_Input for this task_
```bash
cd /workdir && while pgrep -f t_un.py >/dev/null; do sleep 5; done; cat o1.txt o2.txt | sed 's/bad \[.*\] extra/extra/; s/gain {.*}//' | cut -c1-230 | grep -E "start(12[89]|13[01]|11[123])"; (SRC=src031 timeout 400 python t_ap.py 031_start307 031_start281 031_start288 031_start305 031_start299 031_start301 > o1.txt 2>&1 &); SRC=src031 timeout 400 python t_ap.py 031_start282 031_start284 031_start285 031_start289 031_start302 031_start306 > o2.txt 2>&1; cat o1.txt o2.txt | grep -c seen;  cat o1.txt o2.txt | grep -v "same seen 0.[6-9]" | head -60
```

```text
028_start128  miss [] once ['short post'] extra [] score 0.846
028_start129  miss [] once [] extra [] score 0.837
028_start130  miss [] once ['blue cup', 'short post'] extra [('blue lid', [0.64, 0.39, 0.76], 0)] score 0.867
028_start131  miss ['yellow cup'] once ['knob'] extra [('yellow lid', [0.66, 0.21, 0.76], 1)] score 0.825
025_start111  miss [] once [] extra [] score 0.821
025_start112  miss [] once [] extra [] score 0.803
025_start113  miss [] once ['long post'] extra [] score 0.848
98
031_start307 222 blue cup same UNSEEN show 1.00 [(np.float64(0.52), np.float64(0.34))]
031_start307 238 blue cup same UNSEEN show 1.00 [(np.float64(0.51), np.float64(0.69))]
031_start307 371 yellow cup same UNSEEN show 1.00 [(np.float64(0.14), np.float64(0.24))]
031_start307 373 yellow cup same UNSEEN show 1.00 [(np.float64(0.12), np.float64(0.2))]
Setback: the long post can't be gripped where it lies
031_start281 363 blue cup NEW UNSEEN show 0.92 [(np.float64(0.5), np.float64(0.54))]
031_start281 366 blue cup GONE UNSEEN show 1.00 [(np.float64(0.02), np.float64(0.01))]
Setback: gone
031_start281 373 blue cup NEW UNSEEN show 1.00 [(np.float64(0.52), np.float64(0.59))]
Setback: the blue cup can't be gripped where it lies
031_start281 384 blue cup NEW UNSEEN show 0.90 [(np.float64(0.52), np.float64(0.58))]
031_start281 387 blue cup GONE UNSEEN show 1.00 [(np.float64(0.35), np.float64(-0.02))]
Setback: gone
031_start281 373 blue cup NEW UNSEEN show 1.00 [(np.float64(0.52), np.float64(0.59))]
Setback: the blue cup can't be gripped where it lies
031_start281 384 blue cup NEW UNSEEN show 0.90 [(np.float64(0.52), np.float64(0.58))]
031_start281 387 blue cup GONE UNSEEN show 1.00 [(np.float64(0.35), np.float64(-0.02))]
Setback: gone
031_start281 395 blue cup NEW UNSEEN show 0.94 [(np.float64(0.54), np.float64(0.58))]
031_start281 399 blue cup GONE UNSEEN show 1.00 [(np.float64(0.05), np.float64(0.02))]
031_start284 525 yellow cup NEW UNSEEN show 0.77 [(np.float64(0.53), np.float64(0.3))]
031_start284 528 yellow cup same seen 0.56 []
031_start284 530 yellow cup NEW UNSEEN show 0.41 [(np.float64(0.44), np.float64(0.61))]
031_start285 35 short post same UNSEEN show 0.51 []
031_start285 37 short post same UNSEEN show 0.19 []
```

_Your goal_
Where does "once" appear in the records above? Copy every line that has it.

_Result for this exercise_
028_start128  miss [] once ['short post'] extra [] score 0.846
028_start129  miss [] once [] extra [] score 0.837
028_start130  miss [] once ['blue cup', 'short post'] extra [('blue lid', [0.64, 0.39, 0.76], 0)] score 0.867
028_start131  miss ['yellow cup'] once ['knob'] extra [('yellow lid', [0.66, 0.21, 0.76], 1)] score 0.825
025_start111  miss [] once [] extra [] score 0.821
025_start112  miss [] once [] extra [] score 0.803
025_start113  miss [] once ['long post'] extra [] score 0.848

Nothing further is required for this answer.